Needing money, Aidan reluctantly joins a nocturnal border patrol of trigger-happy volunteer guards. But when an encounter with a group of crossing immigrants (that includes Carmen) turns deadly, the pair join forces and flee. She’s trying to get to a dear family member in Los Angeles. He’s helping her as he evades the authorities. And we’re left wondering across countless scenes with zero chemistry why this pairing makes no sense, not even working on some dreamlike, visceral level about America and Mexico.

It even dissatisfies when the meager story recedes to showcase singing and dancing — nearly always haphazardly shot with a restless, roving camera — and, in one case toward the end, rapping, when veteran hip-hop star The D.O.C. rhymes over an underground boxing match. But the energy in that scene is too little, too late.

If Michael Powell and Emeric Pressburger’s vividly stylized “The Red Shoes” is the epitome of a repurposed classic rapturously synthesizing plot, character, visuals and performance into a work of art, Millepied’s “Carmen” is like a meandering carnival of self-seriousness in which people say things like, “The thing you’re running from is almost always the thing you’re running toward” and “I belong to myself and to my heart,” where brooding replaces interiority, and where a figure occasionally spotted in a suit of mirrors is supposed to seem mysterious.
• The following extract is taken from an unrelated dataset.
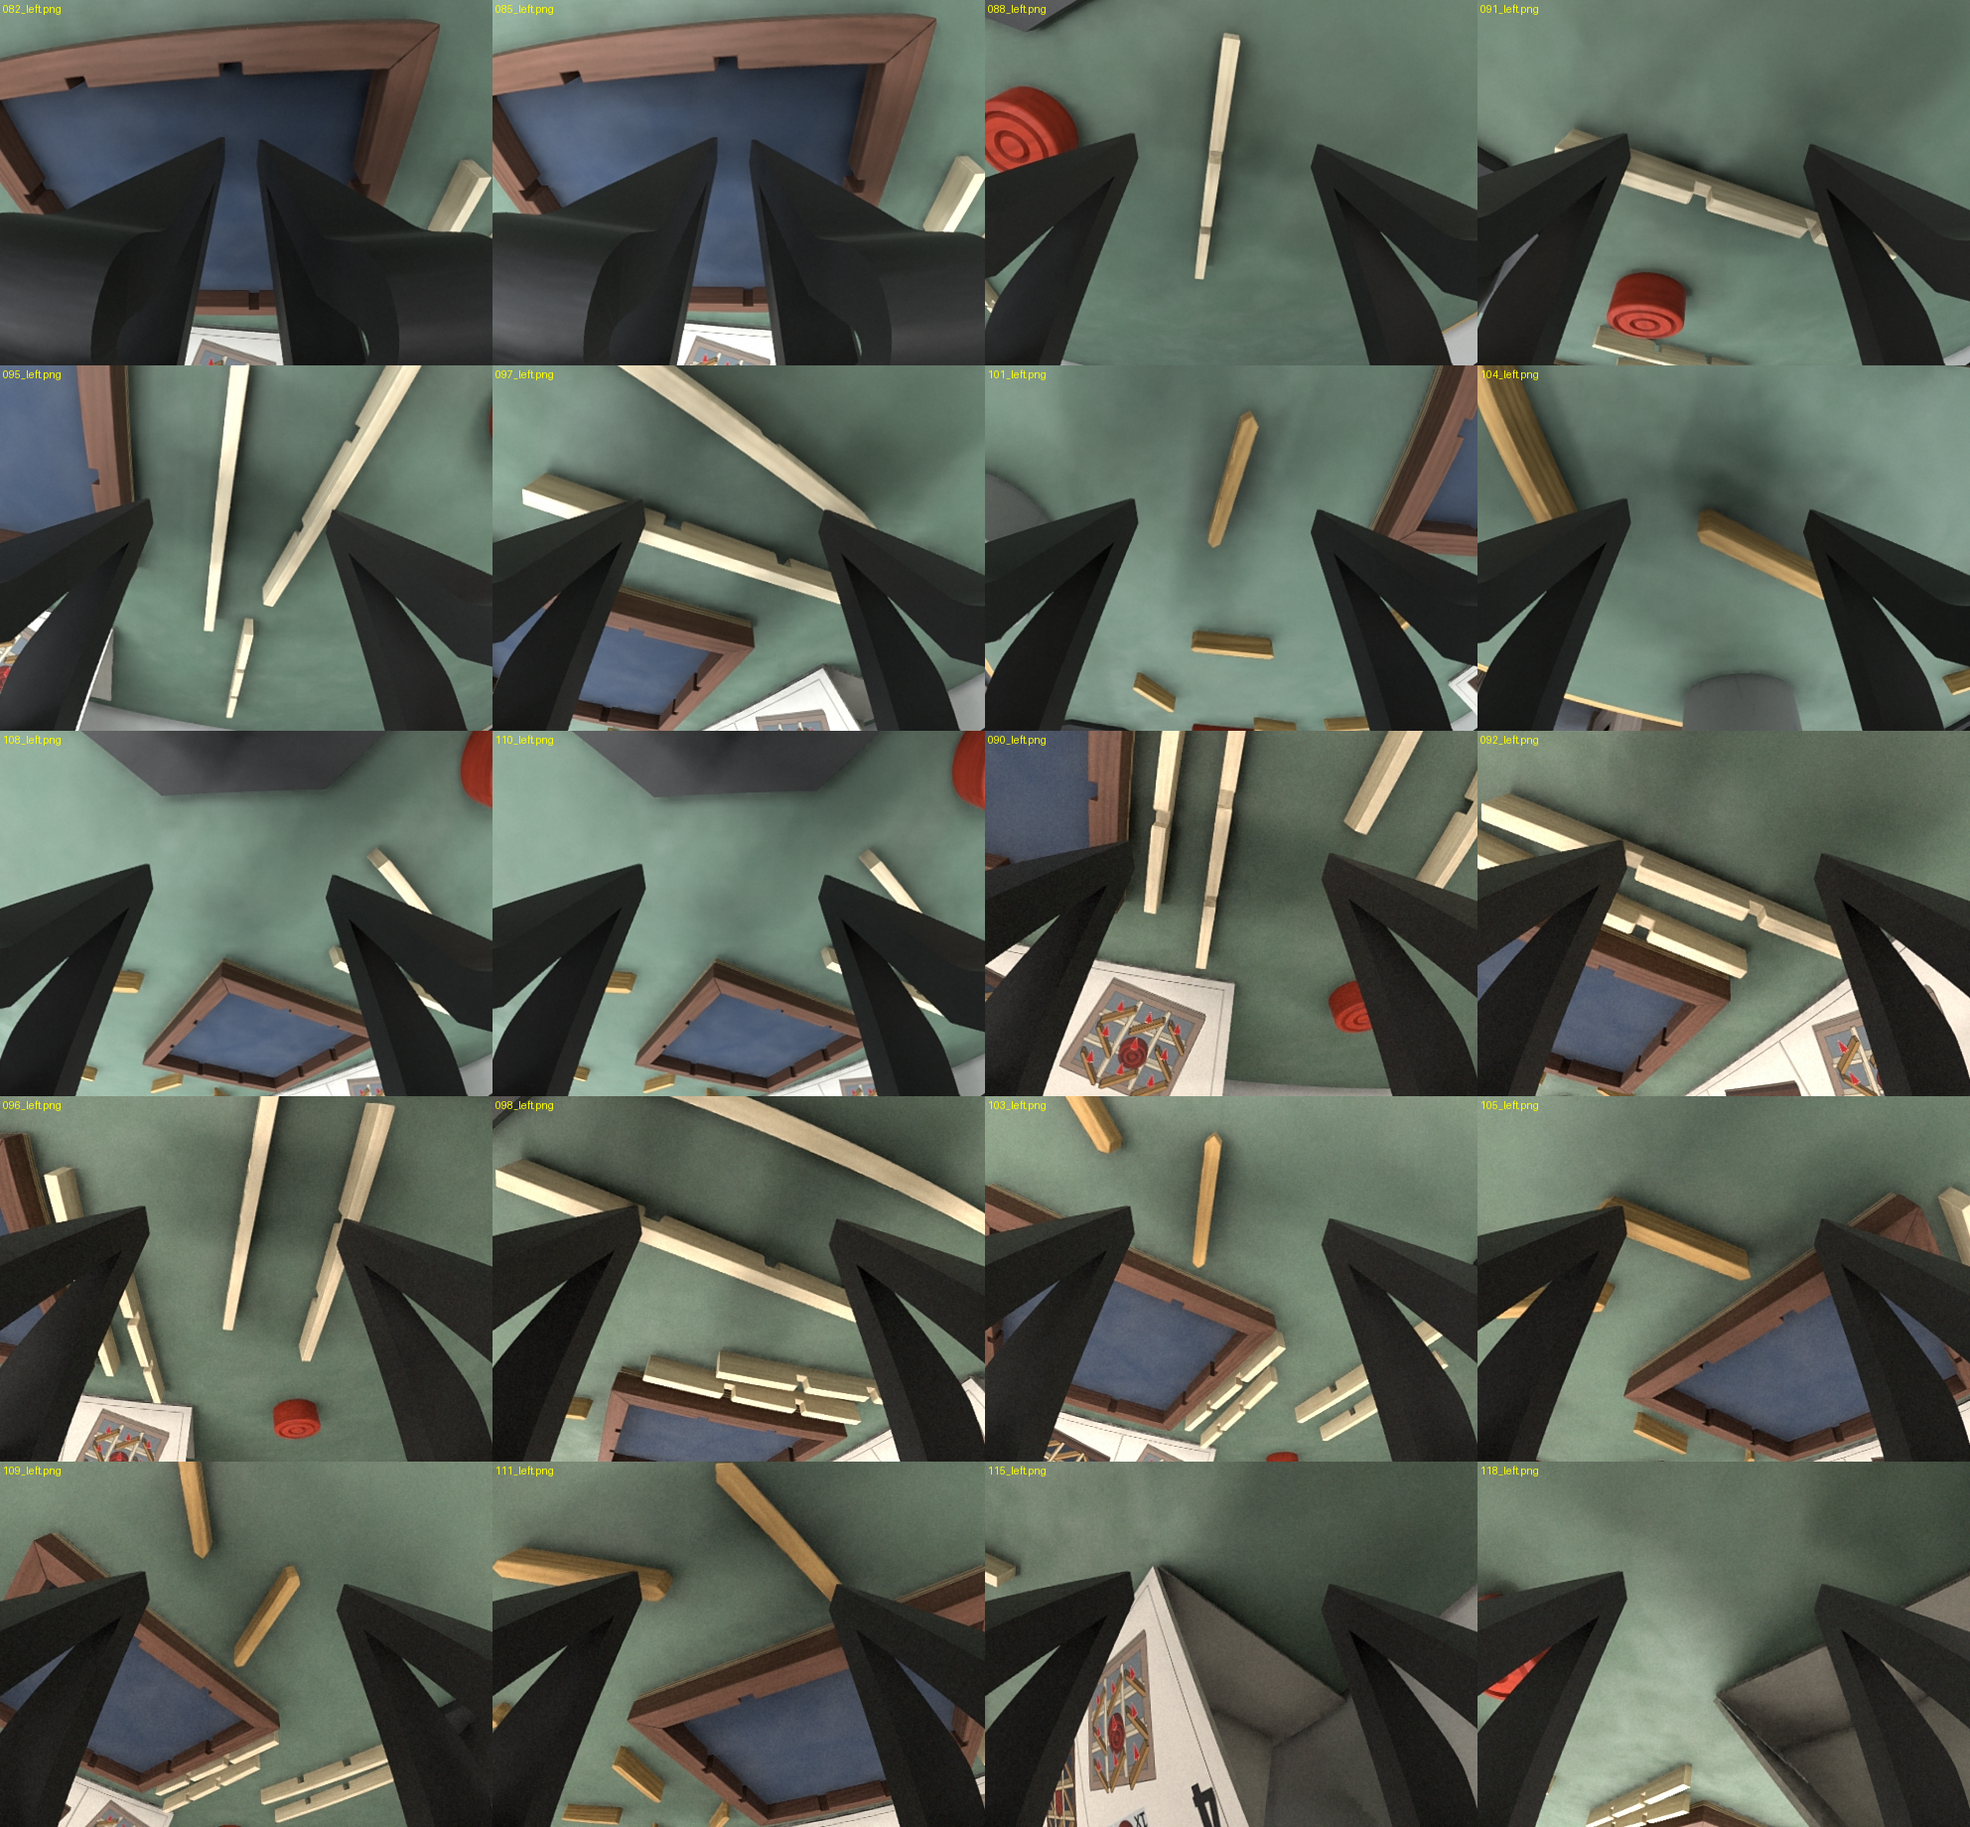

Three cheers, then, when the pair reach L.A. and we get the full flower of de Palma’s irreverent magnetism as Masilda, Carmen’s protective, affirming spirit whisperer, through whom Barrera’s thinly drawn protagonist is meant to achieve her destiny as her mother’s daughter, but also herself, whoever that is. It may be Millepied’s biggest problem that if you’re reworking one of opera’s most galvanizing, full-blooded female characters for your consciously arty update, giving an up-and-coming performer like Barrera little to work with beyond a lackluster midnight dance here, an unmemorable song there, and a lot of running, is certainly a choice. Mescal isn’t served any better, looking primarily like a spectator.

Thankfully, de Palma effortlessly enlivens any scene she’s in (getting real laughs when she flirts with Aidan), and in her character’s otherwise dreary-looking nightclub, she lands the movie’s best number with her florid gestures, ornate look and commitment to selling the insipid lyrics. And in an otherwise unremarkable score too enamored of its choral voices, the music accompanying de Palma is Britell’s shining moment, too — a softly driving, Spanish-inflected strings-and-percussion theme you won’t mind lingering in your head long after you’ve forgotten the rest of this choppy, hollow “Carmen.”

“Carmen” will open in U.S. theaters in 2023 via Sony Pictures Classics.